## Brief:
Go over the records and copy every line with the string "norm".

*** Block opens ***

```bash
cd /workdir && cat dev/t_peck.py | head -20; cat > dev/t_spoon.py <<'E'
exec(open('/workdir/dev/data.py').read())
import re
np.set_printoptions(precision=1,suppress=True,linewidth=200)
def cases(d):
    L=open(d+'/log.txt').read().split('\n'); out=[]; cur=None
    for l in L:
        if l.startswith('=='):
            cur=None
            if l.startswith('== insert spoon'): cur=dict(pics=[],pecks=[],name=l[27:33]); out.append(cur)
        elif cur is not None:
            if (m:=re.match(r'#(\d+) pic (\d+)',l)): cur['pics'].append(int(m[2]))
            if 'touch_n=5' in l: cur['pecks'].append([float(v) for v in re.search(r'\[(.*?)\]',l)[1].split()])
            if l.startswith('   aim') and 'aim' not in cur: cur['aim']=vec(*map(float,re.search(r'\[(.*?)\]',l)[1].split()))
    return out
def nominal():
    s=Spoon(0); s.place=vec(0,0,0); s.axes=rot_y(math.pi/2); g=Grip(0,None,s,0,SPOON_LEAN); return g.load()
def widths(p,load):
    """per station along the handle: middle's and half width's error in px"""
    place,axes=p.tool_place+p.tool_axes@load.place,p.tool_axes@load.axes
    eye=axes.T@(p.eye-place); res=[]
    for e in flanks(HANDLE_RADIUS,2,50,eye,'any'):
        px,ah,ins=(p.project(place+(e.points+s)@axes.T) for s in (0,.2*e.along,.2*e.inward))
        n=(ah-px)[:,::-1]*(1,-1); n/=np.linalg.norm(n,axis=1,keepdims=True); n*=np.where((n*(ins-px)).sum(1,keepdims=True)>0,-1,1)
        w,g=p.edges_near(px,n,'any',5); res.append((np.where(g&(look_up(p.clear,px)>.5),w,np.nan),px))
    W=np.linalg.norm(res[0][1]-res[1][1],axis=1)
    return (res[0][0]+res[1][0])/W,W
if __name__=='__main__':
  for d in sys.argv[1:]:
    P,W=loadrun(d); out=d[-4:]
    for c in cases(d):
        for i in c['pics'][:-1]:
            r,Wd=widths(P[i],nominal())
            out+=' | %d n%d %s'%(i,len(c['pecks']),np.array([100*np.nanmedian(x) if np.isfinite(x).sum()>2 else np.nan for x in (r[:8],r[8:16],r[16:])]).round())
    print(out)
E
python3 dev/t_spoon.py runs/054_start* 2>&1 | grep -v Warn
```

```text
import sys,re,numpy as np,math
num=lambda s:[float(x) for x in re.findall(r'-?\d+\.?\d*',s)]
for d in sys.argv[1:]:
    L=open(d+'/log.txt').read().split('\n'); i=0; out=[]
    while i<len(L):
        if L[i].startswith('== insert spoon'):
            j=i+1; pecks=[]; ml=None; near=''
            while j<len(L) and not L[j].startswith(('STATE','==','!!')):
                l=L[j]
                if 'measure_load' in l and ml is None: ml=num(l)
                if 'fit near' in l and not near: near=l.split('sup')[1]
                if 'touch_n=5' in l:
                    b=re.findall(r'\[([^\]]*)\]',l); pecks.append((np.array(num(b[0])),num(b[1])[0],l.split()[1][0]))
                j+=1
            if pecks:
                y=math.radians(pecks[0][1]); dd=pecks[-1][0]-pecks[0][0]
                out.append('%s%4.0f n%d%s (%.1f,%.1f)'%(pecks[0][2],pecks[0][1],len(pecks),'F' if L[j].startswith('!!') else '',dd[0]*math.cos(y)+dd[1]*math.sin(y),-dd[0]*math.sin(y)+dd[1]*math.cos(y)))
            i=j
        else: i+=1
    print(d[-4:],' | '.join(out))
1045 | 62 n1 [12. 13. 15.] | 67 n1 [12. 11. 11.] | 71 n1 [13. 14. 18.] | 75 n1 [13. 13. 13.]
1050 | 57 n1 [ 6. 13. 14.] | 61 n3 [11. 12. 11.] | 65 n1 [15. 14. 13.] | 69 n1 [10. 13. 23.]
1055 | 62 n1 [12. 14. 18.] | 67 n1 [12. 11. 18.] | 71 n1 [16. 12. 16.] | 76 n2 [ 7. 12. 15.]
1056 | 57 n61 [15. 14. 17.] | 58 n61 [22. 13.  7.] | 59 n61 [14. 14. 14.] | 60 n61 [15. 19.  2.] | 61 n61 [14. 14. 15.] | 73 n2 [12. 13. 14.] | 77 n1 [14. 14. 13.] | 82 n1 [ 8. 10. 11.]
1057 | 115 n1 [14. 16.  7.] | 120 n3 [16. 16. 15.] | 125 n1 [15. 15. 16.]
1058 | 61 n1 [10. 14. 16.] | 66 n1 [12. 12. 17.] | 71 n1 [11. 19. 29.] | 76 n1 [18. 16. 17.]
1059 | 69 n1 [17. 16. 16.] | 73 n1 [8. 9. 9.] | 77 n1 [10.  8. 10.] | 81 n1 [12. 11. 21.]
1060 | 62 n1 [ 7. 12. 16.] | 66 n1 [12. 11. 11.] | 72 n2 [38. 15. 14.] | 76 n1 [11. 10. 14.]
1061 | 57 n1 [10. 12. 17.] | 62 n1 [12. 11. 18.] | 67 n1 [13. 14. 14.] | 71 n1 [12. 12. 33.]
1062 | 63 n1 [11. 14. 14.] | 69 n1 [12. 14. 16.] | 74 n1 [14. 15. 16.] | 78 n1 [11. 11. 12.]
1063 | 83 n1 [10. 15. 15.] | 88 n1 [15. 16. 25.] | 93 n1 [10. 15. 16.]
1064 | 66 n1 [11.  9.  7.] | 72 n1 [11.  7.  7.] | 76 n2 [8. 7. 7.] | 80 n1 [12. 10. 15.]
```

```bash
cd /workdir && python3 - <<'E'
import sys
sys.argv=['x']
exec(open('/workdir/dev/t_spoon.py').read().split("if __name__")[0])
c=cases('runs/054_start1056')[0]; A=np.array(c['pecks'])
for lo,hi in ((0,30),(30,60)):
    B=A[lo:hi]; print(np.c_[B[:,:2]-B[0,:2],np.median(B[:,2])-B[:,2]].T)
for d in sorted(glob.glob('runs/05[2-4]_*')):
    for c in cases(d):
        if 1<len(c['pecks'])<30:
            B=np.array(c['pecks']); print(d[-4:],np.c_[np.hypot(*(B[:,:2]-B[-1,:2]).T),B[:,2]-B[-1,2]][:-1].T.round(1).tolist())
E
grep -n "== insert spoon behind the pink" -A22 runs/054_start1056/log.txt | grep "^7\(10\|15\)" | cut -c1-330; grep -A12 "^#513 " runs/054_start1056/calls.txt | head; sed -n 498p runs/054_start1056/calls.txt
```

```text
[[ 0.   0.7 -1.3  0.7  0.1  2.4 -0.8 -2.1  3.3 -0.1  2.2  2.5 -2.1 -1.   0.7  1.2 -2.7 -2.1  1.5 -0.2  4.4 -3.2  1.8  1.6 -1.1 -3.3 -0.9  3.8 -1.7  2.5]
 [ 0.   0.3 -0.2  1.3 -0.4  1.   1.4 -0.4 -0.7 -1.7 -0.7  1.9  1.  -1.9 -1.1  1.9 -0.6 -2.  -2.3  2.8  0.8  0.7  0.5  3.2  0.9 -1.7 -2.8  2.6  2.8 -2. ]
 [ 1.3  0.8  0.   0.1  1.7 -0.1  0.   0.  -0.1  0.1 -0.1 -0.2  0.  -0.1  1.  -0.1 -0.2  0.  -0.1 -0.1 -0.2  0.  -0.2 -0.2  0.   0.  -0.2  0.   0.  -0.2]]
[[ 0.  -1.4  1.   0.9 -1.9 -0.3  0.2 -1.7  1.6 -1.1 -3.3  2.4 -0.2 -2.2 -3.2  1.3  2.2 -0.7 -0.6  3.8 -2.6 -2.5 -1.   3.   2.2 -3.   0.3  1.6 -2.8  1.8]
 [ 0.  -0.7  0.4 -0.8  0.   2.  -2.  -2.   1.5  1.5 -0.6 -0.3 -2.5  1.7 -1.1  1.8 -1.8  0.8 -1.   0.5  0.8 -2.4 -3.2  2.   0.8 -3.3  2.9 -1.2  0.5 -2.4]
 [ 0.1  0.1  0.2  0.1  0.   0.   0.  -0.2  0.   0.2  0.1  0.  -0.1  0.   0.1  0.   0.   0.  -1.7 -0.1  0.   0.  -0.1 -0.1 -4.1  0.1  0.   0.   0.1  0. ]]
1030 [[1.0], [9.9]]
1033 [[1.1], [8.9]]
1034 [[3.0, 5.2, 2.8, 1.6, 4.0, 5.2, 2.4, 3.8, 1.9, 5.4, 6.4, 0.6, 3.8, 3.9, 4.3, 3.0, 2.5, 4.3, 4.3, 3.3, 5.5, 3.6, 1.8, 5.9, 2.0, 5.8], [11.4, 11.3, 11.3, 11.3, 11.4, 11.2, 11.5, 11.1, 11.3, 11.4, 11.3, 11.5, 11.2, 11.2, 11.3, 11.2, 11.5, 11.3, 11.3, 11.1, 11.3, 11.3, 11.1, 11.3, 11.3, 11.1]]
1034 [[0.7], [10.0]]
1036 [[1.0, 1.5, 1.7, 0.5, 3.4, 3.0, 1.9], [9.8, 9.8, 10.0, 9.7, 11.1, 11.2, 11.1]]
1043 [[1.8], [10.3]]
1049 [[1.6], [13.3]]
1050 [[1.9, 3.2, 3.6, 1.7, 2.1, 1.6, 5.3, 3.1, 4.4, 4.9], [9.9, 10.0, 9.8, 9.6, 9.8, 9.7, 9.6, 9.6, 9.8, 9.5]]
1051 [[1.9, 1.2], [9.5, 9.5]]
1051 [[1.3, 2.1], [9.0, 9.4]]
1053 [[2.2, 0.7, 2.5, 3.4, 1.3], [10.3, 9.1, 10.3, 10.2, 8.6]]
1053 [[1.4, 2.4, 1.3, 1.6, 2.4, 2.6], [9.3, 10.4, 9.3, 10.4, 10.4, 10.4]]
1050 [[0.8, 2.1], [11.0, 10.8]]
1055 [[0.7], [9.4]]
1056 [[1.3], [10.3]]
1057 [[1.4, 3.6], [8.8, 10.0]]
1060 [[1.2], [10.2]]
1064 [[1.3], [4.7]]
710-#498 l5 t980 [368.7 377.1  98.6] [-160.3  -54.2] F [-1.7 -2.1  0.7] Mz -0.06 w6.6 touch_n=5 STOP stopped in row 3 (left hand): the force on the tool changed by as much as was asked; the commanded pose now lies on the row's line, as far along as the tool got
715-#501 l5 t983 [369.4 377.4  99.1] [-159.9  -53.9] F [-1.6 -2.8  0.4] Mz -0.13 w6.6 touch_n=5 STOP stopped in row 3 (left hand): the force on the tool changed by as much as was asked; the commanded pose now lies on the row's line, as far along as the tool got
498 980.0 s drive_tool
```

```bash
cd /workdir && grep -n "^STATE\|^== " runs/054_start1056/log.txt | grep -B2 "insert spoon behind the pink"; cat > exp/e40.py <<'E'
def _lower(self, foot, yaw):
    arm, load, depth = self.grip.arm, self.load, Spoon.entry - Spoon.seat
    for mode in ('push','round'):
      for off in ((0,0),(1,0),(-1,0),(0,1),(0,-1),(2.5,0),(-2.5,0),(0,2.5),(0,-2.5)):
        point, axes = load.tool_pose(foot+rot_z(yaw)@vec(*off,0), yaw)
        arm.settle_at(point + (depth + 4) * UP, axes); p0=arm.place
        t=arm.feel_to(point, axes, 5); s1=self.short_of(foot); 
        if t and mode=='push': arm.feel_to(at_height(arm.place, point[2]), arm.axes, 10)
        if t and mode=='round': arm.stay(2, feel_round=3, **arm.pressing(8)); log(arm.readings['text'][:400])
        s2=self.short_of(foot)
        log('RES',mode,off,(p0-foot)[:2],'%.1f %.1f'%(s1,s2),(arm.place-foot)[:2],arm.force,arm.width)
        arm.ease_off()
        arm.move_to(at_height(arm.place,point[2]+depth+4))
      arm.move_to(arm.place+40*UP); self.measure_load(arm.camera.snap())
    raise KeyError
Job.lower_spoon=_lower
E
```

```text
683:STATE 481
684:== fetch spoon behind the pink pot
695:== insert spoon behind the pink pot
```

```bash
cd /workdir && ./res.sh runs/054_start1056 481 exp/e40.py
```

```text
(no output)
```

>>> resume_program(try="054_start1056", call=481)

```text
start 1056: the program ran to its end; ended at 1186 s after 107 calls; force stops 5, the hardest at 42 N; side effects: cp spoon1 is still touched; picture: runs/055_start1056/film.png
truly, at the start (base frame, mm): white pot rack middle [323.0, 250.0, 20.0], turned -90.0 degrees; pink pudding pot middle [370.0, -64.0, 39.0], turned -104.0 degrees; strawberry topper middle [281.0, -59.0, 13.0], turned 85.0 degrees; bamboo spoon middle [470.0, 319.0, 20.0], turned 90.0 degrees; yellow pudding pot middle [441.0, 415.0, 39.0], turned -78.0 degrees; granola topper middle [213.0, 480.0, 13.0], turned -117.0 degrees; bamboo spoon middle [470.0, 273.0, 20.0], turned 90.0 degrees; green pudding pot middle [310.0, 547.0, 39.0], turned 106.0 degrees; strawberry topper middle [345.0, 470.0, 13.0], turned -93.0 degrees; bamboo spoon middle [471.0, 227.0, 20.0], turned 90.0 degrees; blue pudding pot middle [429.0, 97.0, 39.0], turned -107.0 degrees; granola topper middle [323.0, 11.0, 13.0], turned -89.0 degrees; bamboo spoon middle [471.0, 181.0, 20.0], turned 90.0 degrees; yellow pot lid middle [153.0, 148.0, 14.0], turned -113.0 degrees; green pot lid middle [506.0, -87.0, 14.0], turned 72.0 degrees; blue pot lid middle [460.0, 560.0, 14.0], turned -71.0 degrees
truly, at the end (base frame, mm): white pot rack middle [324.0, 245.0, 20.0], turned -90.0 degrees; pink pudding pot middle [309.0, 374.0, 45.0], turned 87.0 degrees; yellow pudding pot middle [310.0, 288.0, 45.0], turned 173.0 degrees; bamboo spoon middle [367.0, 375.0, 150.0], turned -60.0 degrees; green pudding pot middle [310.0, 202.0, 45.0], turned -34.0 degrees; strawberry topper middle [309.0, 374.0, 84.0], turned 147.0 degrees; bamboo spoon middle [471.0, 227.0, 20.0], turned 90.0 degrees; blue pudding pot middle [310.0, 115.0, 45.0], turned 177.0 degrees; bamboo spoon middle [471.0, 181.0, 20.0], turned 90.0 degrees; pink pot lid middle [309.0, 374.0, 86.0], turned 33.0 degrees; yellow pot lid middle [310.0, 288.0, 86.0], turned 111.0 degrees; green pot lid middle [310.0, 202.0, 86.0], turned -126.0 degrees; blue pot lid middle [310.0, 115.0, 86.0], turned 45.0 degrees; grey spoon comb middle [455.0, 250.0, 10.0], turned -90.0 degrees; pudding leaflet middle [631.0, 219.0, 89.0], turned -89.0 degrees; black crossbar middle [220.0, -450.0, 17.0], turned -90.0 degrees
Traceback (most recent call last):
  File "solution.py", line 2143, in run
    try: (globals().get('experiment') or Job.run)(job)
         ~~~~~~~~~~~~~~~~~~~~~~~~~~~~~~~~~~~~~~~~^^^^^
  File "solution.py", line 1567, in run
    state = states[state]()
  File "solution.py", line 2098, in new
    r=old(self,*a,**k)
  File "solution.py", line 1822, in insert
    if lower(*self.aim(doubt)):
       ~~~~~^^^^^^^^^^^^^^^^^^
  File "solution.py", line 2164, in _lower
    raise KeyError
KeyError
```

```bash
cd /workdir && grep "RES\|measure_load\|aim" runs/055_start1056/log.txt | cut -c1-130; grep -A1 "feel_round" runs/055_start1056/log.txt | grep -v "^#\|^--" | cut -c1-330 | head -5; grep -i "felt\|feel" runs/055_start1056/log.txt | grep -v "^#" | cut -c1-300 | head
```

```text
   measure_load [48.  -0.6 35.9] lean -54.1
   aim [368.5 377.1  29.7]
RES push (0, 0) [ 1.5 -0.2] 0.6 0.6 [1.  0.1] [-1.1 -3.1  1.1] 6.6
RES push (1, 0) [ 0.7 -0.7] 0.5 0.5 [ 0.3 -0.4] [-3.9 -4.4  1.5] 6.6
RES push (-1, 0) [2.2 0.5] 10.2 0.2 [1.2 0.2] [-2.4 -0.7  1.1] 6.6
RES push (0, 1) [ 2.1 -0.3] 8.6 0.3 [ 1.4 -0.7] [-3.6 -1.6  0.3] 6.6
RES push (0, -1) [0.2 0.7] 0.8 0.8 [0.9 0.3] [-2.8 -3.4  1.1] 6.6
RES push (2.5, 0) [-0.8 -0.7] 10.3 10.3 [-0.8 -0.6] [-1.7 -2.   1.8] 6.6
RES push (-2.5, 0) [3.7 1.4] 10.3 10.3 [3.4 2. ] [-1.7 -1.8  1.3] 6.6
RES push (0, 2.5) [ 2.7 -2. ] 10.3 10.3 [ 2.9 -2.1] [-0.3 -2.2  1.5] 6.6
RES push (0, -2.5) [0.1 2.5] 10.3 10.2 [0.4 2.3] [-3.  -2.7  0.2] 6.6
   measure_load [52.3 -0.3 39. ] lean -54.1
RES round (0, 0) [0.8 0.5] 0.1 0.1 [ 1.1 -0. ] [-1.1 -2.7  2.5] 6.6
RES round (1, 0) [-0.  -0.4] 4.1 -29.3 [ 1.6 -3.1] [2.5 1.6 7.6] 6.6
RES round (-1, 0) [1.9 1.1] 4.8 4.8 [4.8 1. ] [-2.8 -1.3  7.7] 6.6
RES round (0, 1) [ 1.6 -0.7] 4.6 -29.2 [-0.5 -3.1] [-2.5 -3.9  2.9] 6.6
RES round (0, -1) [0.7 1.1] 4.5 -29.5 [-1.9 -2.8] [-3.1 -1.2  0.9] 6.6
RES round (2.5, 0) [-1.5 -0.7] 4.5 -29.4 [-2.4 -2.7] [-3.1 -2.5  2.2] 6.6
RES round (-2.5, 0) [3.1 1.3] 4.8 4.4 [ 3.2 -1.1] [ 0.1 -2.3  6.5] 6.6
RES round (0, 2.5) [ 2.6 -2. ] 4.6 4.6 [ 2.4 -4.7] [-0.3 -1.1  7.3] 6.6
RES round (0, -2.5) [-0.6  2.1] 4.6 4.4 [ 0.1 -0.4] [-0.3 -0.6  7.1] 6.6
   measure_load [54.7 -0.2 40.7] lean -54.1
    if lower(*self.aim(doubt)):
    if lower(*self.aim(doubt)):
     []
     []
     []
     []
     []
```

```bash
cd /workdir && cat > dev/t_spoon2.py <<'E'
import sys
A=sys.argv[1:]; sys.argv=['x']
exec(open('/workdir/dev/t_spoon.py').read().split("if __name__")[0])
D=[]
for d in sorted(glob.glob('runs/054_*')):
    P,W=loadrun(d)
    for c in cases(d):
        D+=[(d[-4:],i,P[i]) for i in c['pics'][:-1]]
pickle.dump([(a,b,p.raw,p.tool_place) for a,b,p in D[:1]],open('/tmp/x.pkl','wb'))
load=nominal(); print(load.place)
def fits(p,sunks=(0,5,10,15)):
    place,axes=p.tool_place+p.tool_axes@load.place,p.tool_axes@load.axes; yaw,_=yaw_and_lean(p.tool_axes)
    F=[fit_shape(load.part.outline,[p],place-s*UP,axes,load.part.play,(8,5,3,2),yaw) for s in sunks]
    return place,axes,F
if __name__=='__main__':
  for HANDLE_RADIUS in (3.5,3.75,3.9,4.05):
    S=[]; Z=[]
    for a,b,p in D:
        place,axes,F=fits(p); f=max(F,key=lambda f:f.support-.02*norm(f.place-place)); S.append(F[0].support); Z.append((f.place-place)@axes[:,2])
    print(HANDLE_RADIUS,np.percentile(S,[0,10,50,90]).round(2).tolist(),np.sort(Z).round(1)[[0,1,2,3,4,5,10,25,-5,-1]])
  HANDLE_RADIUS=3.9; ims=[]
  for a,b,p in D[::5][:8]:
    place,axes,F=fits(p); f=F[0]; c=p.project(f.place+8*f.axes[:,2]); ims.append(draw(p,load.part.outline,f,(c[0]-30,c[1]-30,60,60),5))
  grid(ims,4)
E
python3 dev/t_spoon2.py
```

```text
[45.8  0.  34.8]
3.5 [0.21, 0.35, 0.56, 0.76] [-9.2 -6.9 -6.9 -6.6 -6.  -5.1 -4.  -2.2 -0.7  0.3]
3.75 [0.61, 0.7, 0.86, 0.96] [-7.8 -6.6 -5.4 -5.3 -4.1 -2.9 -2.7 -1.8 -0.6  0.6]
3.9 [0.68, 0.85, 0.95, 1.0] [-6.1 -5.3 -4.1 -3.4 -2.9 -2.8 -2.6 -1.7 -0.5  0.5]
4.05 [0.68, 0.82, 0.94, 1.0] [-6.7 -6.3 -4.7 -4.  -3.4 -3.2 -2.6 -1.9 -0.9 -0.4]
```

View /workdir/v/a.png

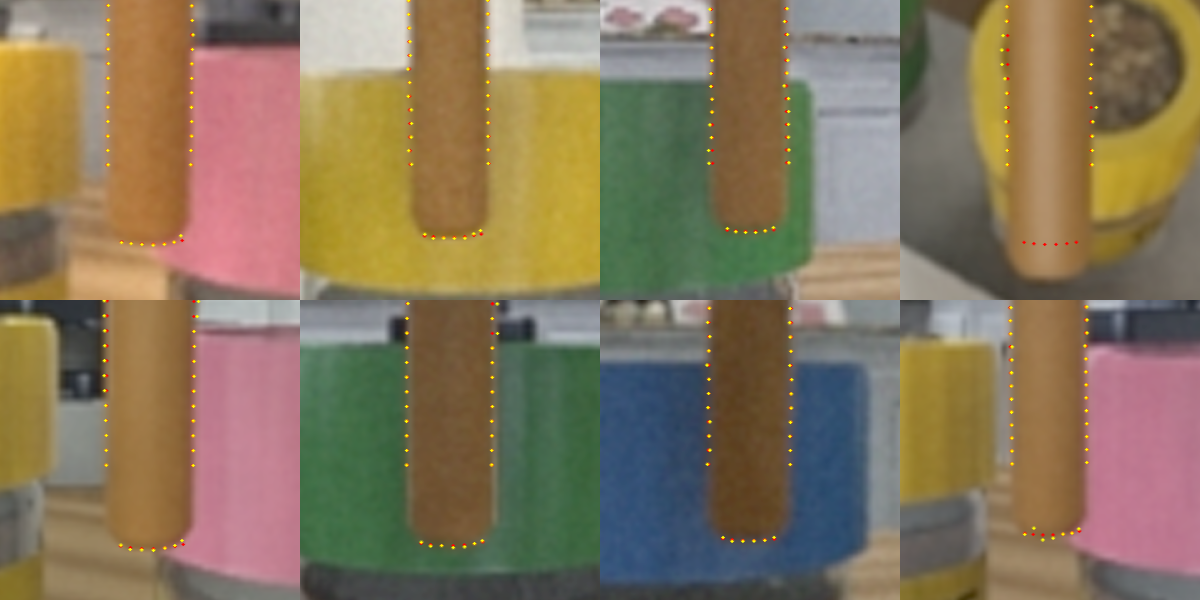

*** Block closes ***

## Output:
        n=(ah-px)[:,::-1]*(1,-1); n/=np.linalg.norm(n,axis=1,keepdims=True); n*=np.where((n*(ins-px)).sum(1,keepdims=True)>0,-1,1)
    W=np.linalg.norm(res[0][1]-res[1][1],axis=1)
        place,axes,F=fits(p); f=max(F,key=lambda f:f.support-.02*norm(f.place-place)); S.append(F[0].support); Z.append((f.place-place)@axes[:,2])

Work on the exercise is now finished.